Alessandro Tessari, UNA FAVOLA NUCLEARE

8. BRASIMONE E TRASIMENO

Scherzosamente erano chiamati gli amici dell’atomo, perché avevano un tale attaccamento alla legge che avevano deciso – in questo molto simili all’ostruttore – di non abbandonare la trincea fin quando la scienza non avesse trionfato. Anche loro, così, bivaccavano come l’ostruttore, senza mai andare a casa, senza cambiarsi la camicia. La sera,, si cucinavano un ovetto su un fornelletto alimentato da una piccola centralina atomica tascabile. Come spesso succede, questi opposti irriducibili avevano finito quasi per fraternizzare. Qualche volta gli amici dell’atomo avevano offerto la loro centralina atomica all’ostruttore perché si scaldasse un po’ di caffè ma ne avevano sempre ricevuto un rifiuto cortese. L’ostruttore riteneva di non dover mai smentire la sua fede nelle energie rinnovabili. Così, lui utilizzava una rudimentale turbina mossa dalla cascata irruenta dei fiumi di sudore che gli colavano dalla fronte durante i suoi inesauribili e concitati monologhi. Ognuno a modo suo puntava all’autosufficienza energetica e non dipendenza dall’estero per gli approvvigionamenti.

Gli amici dell’atomo spiegano al presidente che chi minaccia tuoni e fulmini al telefono è il comune limitrofo al PEC. Il quale, a nome di tutti i limitrofi, chiede l’estensione del beneficio in conformità alla filosofia della legge. Il presidente riferisce al relatore il quale relaziona ai commissari: è solo un problema perequativo, fanno tutti in coro. Ma è chiaro che è stata una svista, la nostra, aggiunge un commissario con la quinta marcia. Non essendo il PEC una centrale, è chiaro che il concetto di limitrofo, che valeva per i comuni con le centrali, qui non si applica se non si esplicita. Si espliciti, ordunque, fa soddisfatto il presidente. Così la Commissione nella sua sapienza salomonica decide di accogliere la richiesta dei limitrofi. E la legge distribuirà equamente i contributi al comune che ospita il PEC e “agli altri comuni limitrofi”.

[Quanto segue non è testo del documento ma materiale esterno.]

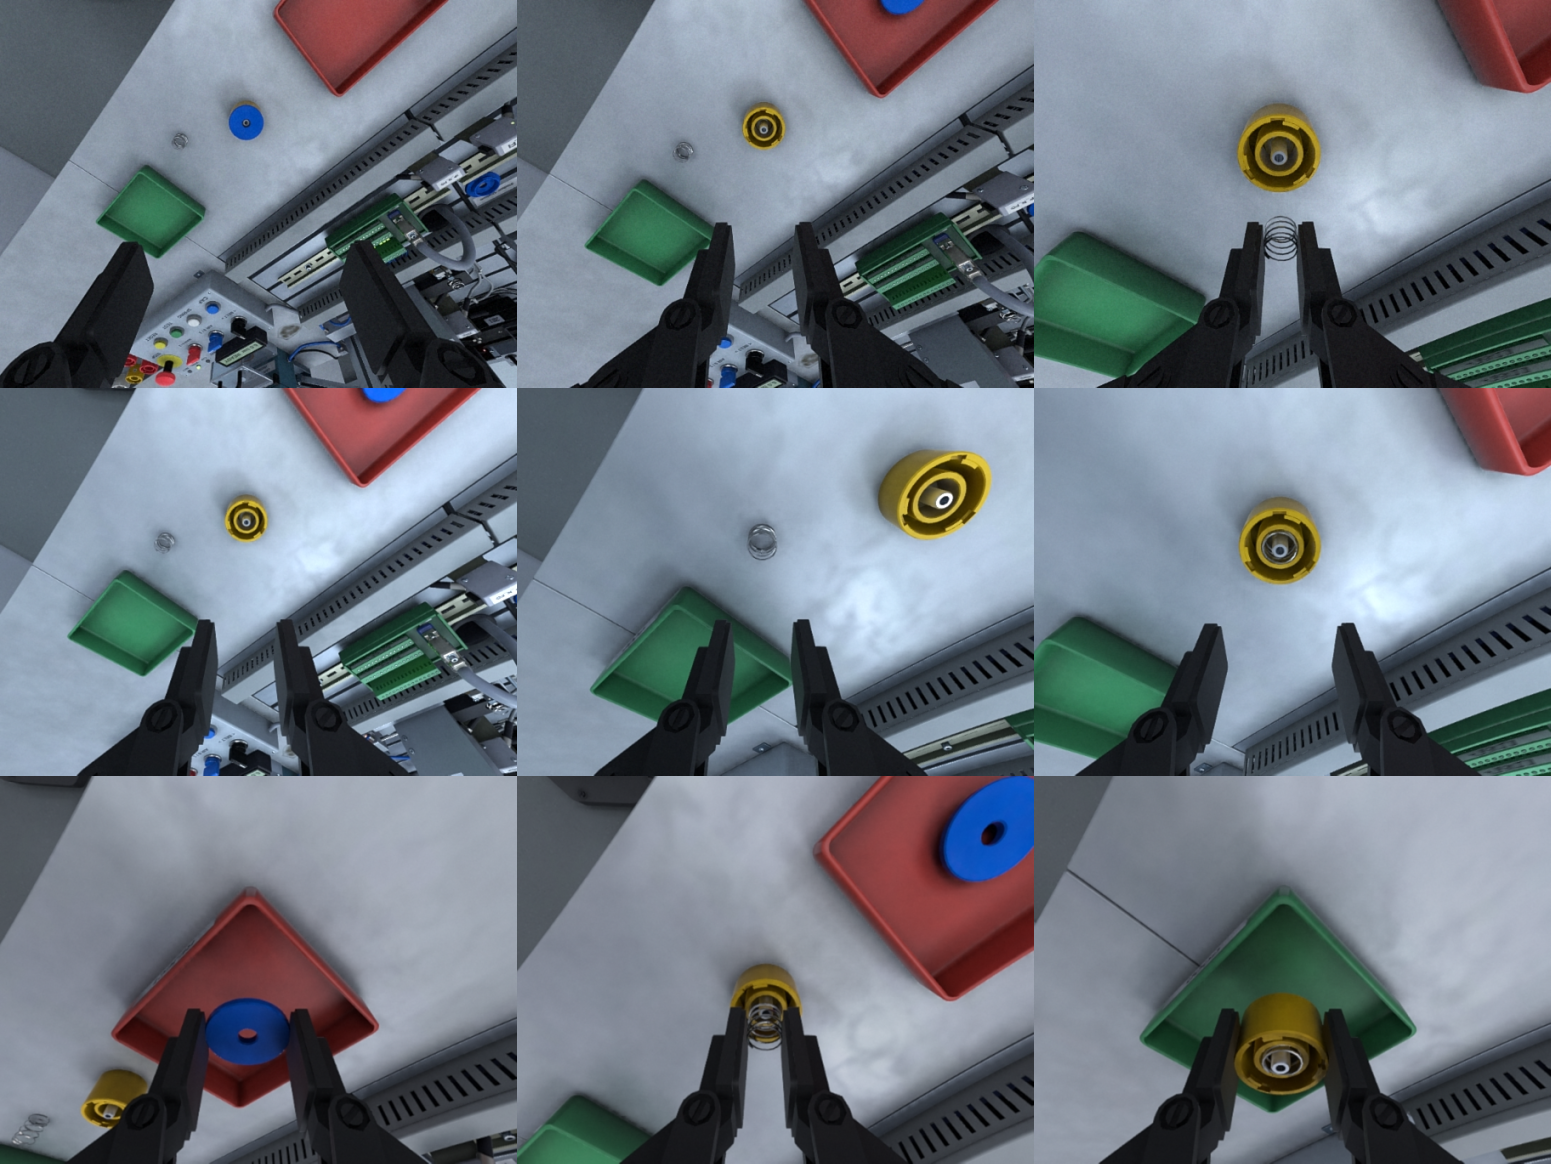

Ma i problemi, lungi dall’apparir composti, si affacciavano via via sempre più scomposti. Riesplode la disputa che era già esplosa in occasione della dotta discettazione sull’ambiguità semantica del concetto di “limitrofo”. Alla fine il relatore, che nel gioco delle parti rappresenta la maggioranza di governo, consapevole che se si barricava dietro una interpretazione riduttiva del concetto di limitrofo avrebbe finito per dare soldi solo a qualche sindaco comunista – che vuoi trovare d’altro nell’Appennino tosco-emiliano? – decide per il pluralismo semantico. Il testo di legge recherà pertanto la significativa esplicitazione: “comuni limitrofi interessati”.

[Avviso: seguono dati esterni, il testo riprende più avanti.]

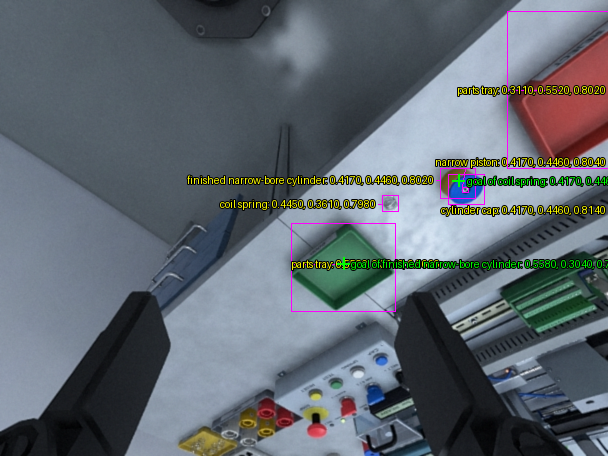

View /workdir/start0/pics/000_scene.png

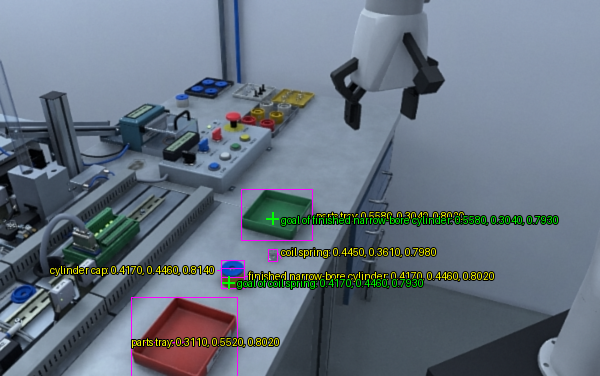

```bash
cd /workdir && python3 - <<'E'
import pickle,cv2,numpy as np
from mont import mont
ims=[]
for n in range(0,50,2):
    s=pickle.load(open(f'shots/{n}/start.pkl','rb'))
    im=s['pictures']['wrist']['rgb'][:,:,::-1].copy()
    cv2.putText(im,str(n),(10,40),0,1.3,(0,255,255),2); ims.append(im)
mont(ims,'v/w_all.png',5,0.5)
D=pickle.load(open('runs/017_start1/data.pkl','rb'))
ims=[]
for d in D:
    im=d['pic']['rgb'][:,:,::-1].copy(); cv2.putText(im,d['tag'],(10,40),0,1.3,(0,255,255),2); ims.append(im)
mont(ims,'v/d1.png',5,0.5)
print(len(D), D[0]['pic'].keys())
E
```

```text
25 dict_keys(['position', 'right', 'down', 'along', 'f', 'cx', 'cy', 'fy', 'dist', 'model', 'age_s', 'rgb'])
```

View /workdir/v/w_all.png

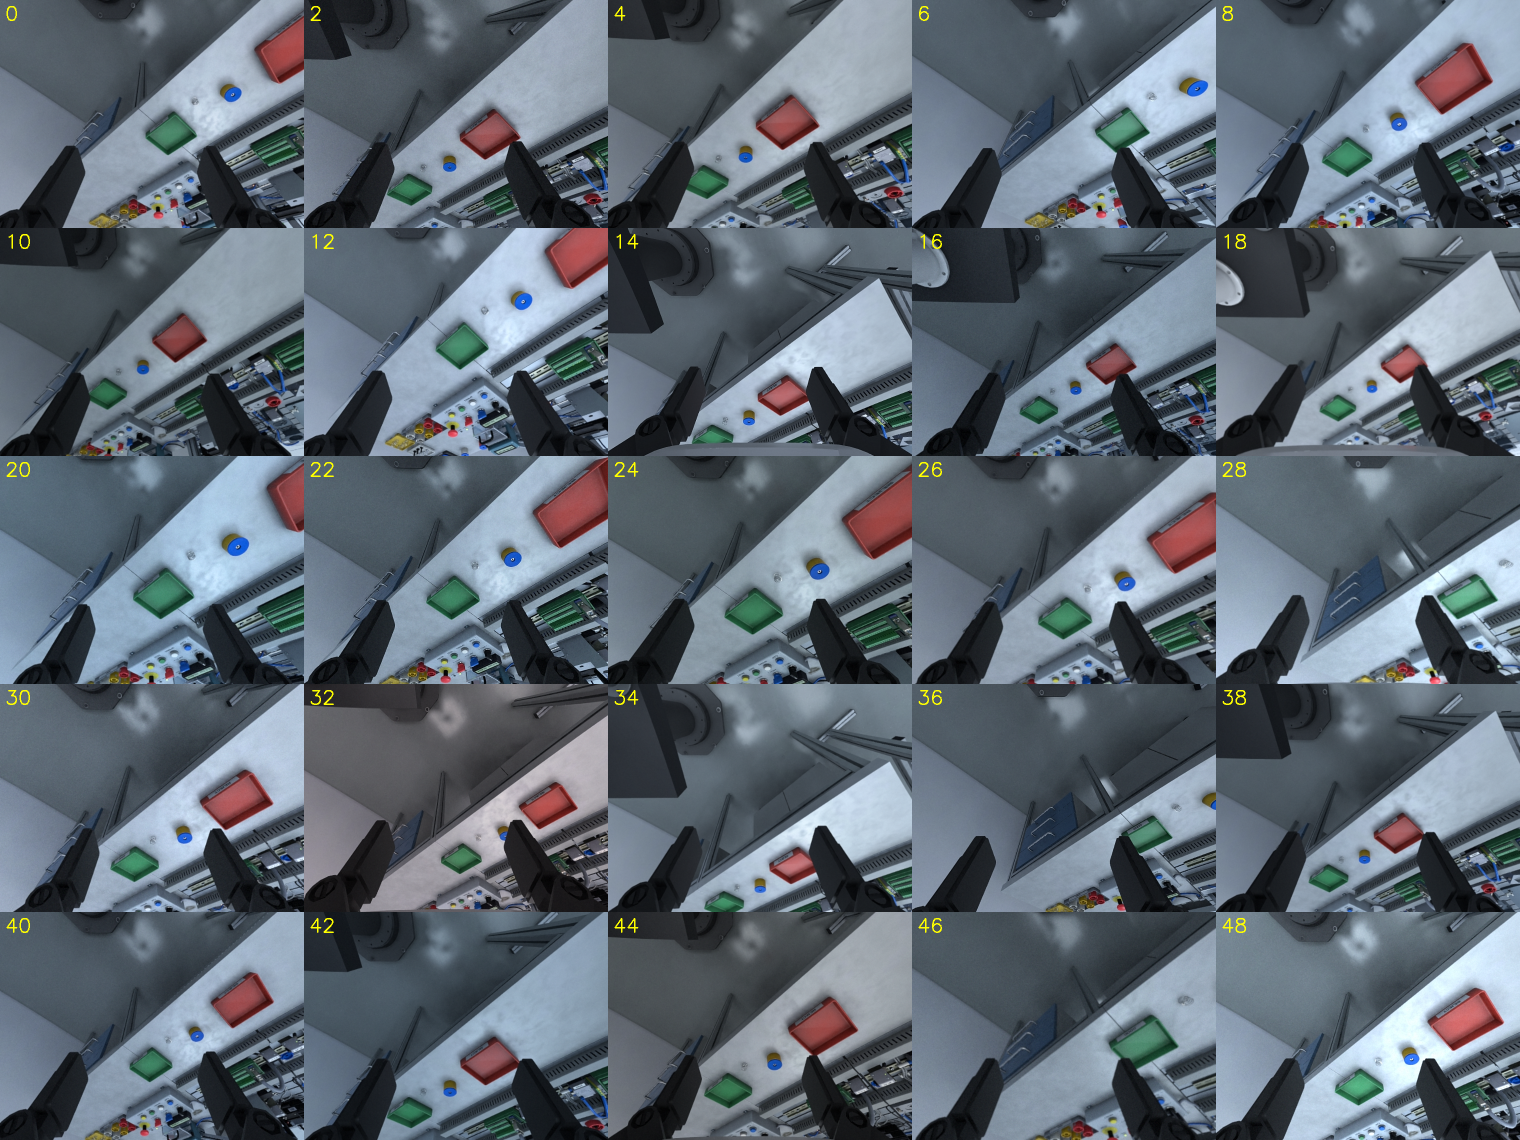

I commissari del loggione esplodono e voglio vedere io se qualche comune dell’intero arco appenninico non è interessato a partecipare alla spartizione di questa vera manna dal cielo! Nella fantasia dei commissari si accendono le luci delle grandi battaglie ideali. Lotte intercomunali: io sono limitrofo; no, tu no. Ma io sono interessato, come dice la legge. Insomma una vera guerra tra chi è limitrofo e interessato e chi è meno limitrofo e magari più interessato. Ad un certo punto, come sempre accade in queste situazioni, la sapienza esce fuori con la semplicità della verità. A decidere chi sia veramente chi sia “comune limitrofo interessato” veramente disinteressato sarà un tribunale superiore, quello della regione, sanzionano i commissari che non essendo mai stati a fare un pic-nic sul Brasimone – qualcuno continuava a parlare di Trasimeno – non sanno che l’area dei comuni limitrofi e interessati alla distribuzione di pubblico denaro investe più di una regione. Non hai fatto in tempo a sedare la rissa tra i comuni che già esplode la rissa tra le regioni che sono ambedue limitrofe e ambedue interessate alla questione.